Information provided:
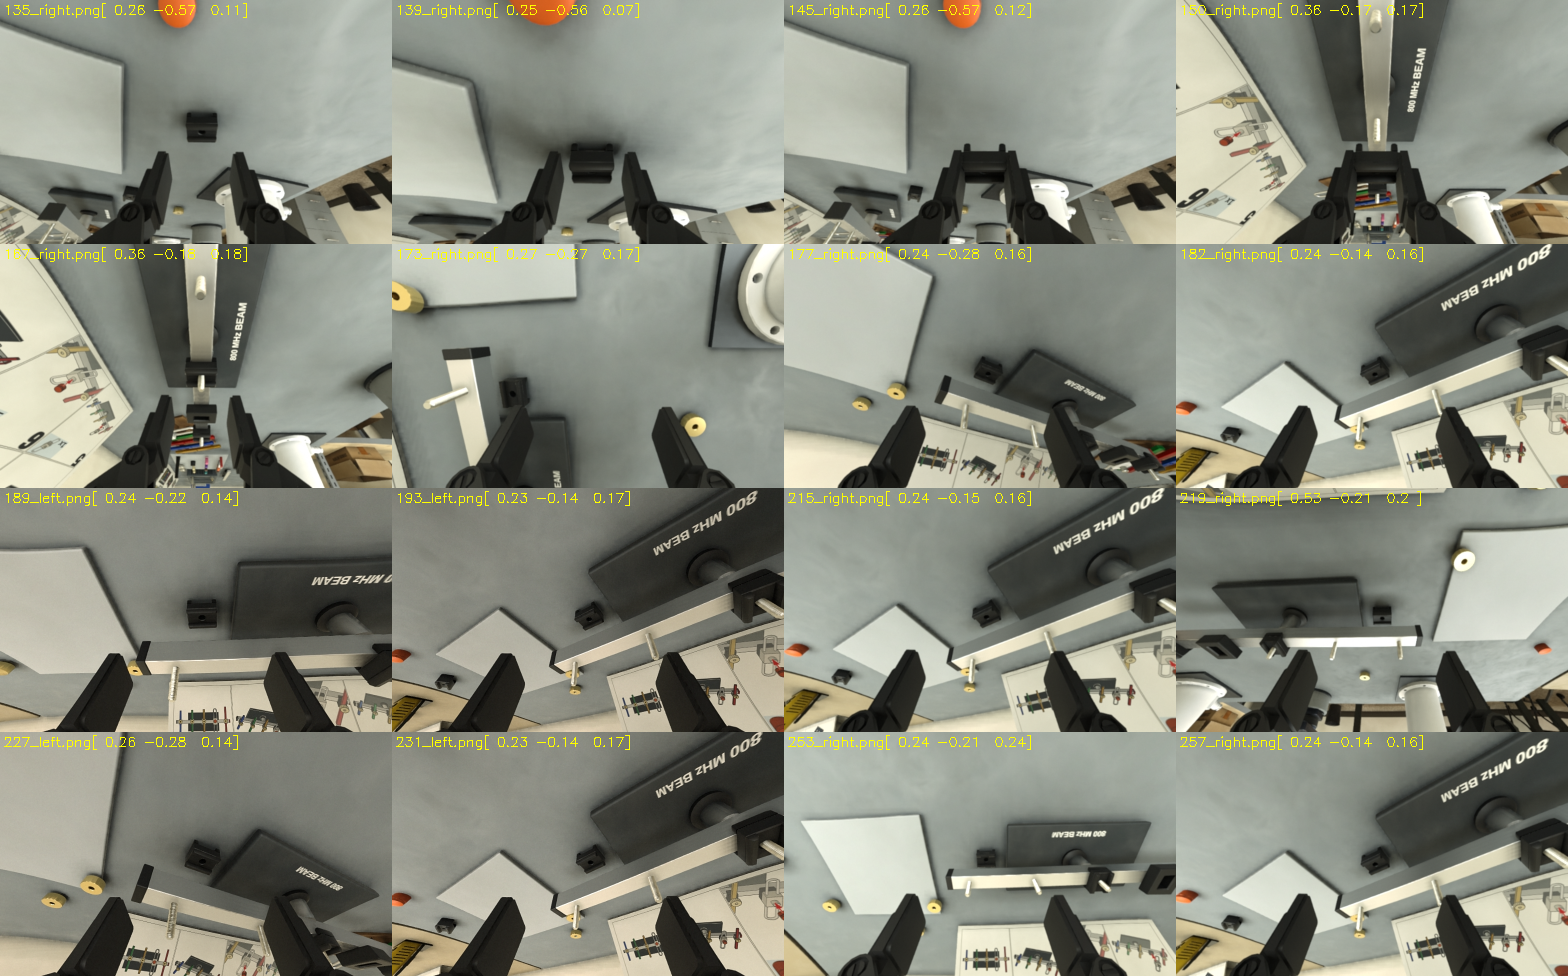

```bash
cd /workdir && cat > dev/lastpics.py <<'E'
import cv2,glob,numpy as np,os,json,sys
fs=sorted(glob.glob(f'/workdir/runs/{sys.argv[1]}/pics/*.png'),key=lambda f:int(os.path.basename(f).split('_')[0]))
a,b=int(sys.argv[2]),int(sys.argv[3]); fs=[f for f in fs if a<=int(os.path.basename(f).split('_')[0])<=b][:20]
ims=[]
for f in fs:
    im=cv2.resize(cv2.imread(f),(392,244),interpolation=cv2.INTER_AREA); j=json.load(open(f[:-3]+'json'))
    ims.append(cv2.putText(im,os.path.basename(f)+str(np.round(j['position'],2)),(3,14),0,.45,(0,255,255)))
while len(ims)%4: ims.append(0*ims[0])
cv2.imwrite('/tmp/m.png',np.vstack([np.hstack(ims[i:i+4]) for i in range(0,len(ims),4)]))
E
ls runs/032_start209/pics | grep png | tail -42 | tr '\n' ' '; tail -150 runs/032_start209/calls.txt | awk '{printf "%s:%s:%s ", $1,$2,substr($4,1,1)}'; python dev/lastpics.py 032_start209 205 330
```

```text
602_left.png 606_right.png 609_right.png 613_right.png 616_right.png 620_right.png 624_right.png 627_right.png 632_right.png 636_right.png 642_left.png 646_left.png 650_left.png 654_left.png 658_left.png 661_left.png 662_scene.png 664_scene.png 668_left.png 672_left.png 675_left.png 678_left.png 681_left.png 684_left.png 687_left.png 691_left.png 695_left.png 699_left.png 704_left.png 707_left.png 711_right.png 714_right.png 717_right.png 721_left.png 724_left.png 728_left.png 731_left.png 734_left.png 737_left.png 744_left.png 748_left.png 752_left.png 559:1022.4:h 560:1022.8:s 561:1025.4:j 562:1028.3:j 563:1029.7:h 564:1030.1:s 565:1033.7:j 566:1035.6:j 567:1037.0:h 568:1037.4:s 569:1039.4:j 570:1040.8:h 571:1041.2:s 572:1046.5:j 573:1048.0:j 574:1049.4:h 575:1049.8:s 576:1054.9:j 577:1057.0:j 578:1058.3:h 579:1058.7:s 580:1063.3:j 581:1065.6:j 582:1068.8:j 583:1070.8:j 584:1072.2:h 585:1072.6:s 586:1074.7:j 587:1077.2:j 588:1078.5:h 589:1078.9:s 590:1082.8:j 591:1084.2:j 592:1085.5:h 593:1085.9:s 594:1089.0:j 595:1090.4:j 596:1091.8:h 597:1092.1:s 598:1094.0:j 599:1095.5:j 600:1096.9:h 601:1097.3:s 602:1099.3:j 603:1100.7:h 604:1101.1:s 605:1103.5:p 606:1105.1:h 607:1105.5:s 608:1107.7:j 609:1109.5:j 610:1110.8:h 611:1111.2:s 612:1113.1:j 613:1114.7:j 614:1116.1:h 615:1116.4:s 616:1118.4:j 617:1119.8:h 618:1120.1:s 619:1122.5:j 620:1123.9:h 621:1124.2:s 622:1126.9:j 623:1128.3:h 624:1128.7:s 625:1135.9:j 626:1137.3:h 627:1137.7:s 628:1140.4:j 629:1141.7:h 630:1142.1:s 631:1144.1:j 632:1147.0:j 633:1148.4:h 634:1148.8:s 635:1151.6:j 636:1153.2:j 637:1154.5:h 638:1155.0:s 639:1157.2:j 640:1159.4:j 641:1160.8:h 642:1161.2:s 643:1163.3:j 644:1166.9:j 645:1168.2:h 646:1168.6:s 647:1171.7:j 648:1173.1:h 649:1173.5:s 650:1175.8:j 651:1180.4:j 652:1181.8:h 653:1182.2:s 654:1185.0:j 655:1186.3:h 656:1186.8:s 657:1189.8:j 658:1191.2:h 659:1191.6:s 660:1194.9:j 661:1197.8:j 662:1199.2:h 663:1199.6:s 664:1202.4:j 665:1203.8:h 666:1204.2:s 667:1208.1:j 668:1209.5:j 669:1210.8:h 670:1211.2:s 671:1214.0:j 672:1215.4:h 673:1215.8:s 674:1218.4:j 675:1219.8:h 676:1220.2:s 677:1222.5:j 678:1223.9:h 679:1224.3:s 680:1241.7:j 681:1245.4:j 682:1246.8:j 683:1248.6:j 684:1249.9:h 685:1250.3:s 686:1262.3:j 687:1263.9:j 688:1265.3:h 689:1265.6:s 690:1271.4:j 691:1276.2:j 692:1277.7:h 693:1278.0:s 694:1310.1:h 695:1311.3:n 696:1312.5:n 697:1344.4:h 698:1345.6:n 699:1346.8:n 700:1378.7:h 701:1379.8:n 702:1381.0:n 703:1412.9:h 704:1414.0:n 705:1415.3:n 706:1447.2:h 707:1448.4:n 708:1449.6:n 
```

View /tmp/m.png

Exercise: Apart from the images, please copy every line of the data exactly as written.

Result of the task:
```bash
cd /workdir && cat > dev/lastpics.py <<'E'
import cv2,glob,numpy as np,os,json,sys
fs=sorted(glob.glob(f'/workdir/runs/{sys.argv[1]}/pics/*.png'),key=lambda f:int(os.path.basename(f).split('_')[0]))
a,b=int(sys.argv[2]),int(sys.argv[3]); fs=[f for f in fs if a<=int(os.path.basename(f).split('_')[0])<=b][:20]
ims=[]
for f in fs:
    im=cv2.resize(cv2.imread(f),(392,244),interpolation=cv2.INTER_AREA); j=json.load(open(f[:-3]+'json'))
    ims.append(cv2.putText(im,os.path.basename(f)+str(np.round(j['position'],2)),(3,14),0,.45,(0,255,255)))
while len(ims)%4: ims.append(0*ims[0])
cv2.imwrite('/tmp/m.png',np.vstack([np.hstack(ims[i:i+4]) for i in range(0,len(ims),4)]))
E
ls runs/032_start209/pics | grep png | tail -42 | tr '\n' ' '; tail -150 runs/032_start209/calls.txt | awk '{printf "%s:%s:%s ", $1,$2,substr($4,1,1)}'; python dev/lastpics.py 032_start209 205 330
```

```text
602_left.png 606_right.png 609_right.png 613_right.png 616_right.png 620_right.png 624_right.png 627_right.png 632_right.png 636_right.png 642_left.png 646_left.png 650_left.png 654_left.png 658_left.png 661_left.png 662_scene.png 664_scene.png 668_left.png 672_left.png 675_left.png 678_left.png 681_left.png 684_left.png 687_left.png 691_left.png 695_left.png 699_left.png 704_left.png 707_left.png 711_right.png 714_right.png 717_right.png 721_left.png 724_left.png 728_left.png 731_left.png 734_left.png 737_left.png 744_left.png 748_left.png 752_left.png 559:1022.4:h 560:1022.8:s 561:1025.4:j 562:1028.3:j 563:1029.7:h 564:1030.1:s 565:1033.7:j 566:1035.6:j 567:1037.0:h 568:1037.4:s 569:1039.4:j 570:1040.8:h 571:1041.2:s 572:1046.5:j 573:1048.0:j 574:1049.4:h 575:1049.8:s 576:1054.9:j 577:1057.0:j 578:1058.3:h 579:1058.7:s 580:1063.3:j 581:1065.6:j 582:1068.8:j 583:1070.8:j 584:1072.2:h 585:1072.6:s 586:1074.7:j 587:1077.2:j 588:1078.5:h 589:1078.9:s 590:1082.8:j 591:1084.2:j 592:1085.5:h 593:1085.9:s 594:1089.0:j 595:1090.4:j 596:1091.8:h 597:1092.1:s 598:1094.0:j 599:1095.5:j 600:1096.9:h 601:1097.3:s 602:1099.3:j 603:1100.7:h 604:1101.1:s 605:1103.5:p 606:1105.1:h 607:1105.5:s 608:1107.7:j 609:1109.5:j 610:1110.8:h 611:1111.2:s 612:1113.1:j 613:1114.7:j 614:1116.1:h 615:1116.4:s 616:1118.4:j 617:1119.8:h 618:1120.1:s 619:1122.5:j 620:1123.9:h 621:1124.2:s 622:1126.9:j 623:1128.3:h 624:1128.7:s 625:1135.9:j 626:1137.3:h 627:1137.7:s 628:1140.4:j 629:1141.7:h 630:1142.1:s 631:1144.1:j 632:1147.0:j 633:1148.4:h 634:1148.8:s 635:1151.6:j 636:1153.2:j 637:1154.5:h 638:1155.0:s 639:1157.2:j 640:1159.4:j 641:1160.8:h 642:1161.2:s 643:1163.3:j 644:1166.9:j 645:1168.2:h 646:1168.6:s 647:1171.7:j 648:1173.1:h 649:1173.5:s 650:1175.8:j 651:1180.4:j 652:1181.8:h 653:1182.2:s 654:1185.0:j 655:1186.3:h 656:1186.8:s 657:1189.8:j 658:1191.2:h 659:1191.6:s 660:1194.9:j 661:1197.8:j 662:1199.2:h 663:1199.6:s 664:1202.4:j 665:1203.8:h 666:1204.2:s 667:1208.1:j 668:1209.5:j 669:1210.8:h 670:1211.2:s 671:1214.0:j 672:1215.4:h 673:1215.8:s 674:1218.4:j 675:1219.8:h 676:1220.2:s 677:1222.5:j 678:1223.9:h 679:1224.3:s 680:1241.7:j 681:1245.4:j 682:1246.8:j 683:1248.6:j 684:1249.9:h 685:1250.3:s 686:1262.3:j 687:1263.9:j 688:1265.3:h 689:1265.6:s 690:1271.4:j 691:1276.2:j 692:1277.7:h 693:1278.0:s 694:1310.1:h 695:1311.3:n 696:1312.5:n 697:1344.4:h 698:1345.6:n 699:1346.8:n 700:1378.7:h 701:1379.8:n 702:1381.0:n 703:1412.9:h 704:1414.0:n 705:1415.3:n 706:1447.2:h 707:1448.4:n 708:1449.6:n 
```

View /tmp/m.png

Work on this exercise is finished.